To: Zardoz who wrote (40083)9/6/1999 6:41:00 PM
From: Little Joe  Read Replies (1) | Respond to of 116791
 
Hutch:

Unlike others on the thread, I enjoy your posts, as well as Rarebirds. You both make good points, although I wish both of you would not get so personal about it. Anyway in your last post to Rarebird you said:

"You fail to understand the strife that Euroland, Britain, and Japan are going through right now."

I take it you don't think they are in recovery now? What if the doom and gloomers are right and the market heads south. What does that do to your scenario?

One thing I agree with the current weakness in gold cannot be attributed to a conspiracy. There is some real economic reason that Gold is cheap and we need to search for the answer rather than blame a conspiracy. This is not to say that some of the charges against the central banks are innaccurate, it just means that if the fundamentals of the gold market were as positive as we have been led to believe, the alleged or real conspiracy would not depress prices. Not for as long as they have been anyway.

Having said this, I think that gold is cheap. I don't know where the bottom will be, but it will come.
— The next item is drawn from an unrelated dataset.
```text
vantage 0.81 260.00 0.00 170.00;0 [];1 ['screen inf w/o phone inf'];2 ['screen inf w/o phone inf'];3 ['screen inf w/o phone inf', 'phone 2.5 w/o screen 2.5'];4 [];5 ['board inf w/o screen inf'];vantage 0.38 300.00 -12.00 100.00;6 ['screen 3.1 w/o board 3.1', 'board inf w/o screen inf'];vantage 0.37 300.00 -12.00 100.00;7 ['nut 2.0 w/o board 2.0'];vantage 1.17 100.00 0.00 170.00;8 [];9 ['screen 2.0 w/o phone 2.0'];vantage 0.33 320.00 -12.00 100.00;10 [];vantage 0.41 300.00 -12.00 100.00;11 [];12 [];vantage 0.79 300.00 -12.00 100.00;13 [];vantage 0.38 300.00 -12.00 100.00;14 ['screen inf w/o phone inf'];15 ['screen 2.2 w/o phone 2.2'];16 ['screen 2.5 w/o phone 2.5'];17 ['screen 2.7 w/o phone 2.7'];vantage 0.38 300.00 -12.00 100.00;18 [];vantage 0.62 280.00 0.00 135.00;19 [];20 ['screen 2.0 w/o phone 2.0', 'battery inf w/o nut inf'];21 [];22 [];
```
My strategy is to lightly buy on dips, but jump in big once a bottom has been confirmed. This to me seems a prudent person for a person who wants to invest in gold and gold stocks.

Live long and prosper,

Little joe



To: Zardoz who wrote (40083)9/7/1999 6:35:00 PM
From: goldsnow  Respond to of 116791
 
quote.bloomberg.com



To: Zardoz who wrote (40083)9/7/1999 6:55:00 PM
From: goldsnow  Respond to of 116791
 
The IMF said existing disequilibriums -- including the highly valued share market, negative savings
propensity among private individuals, the dependency on foreign savings and the high value of the
dollar -- could cause a ``hard landing.'

biz.yahoo.com ps. But who takes IMF seriously anyway..they already had their own hard landing <VBG>



To: Zardoz who wrote (40083)9/7/1999 8:13:00 PM
From: goldsnow  Read Replies (3) | Respond to of 116791
 
New York, Sept. 7 (Bloomberg) -- Crude oil prices will rise
to about $23 a barrel through March, prolonging this year's
rally, as production cuts end a world supply glut, the U.S.
Department of Energy said.

Crude oil traded in New York will average $22.78 to $23.28 a
barrel through March, the department said, up $1.50 to $2 from
its August forecast. Prices have surged 88 percent this year and
today reached a 23-month high of $22.61 a barrel.
``Prices have turned out to be a lot higher than we
thought,' said Dave Costello, the economist in charge of the
short-term energy outlook for the DOE's Energy Information
Administration. ``We just had to boost our forecasts or we would
have been way wrong. Prices have been strong and they could rise
some more.'

The rally is fueled by output cuts by the Organization of
Petroleum Exporting Countries and other producers, which have
pledged to reduce production by about 7 percent.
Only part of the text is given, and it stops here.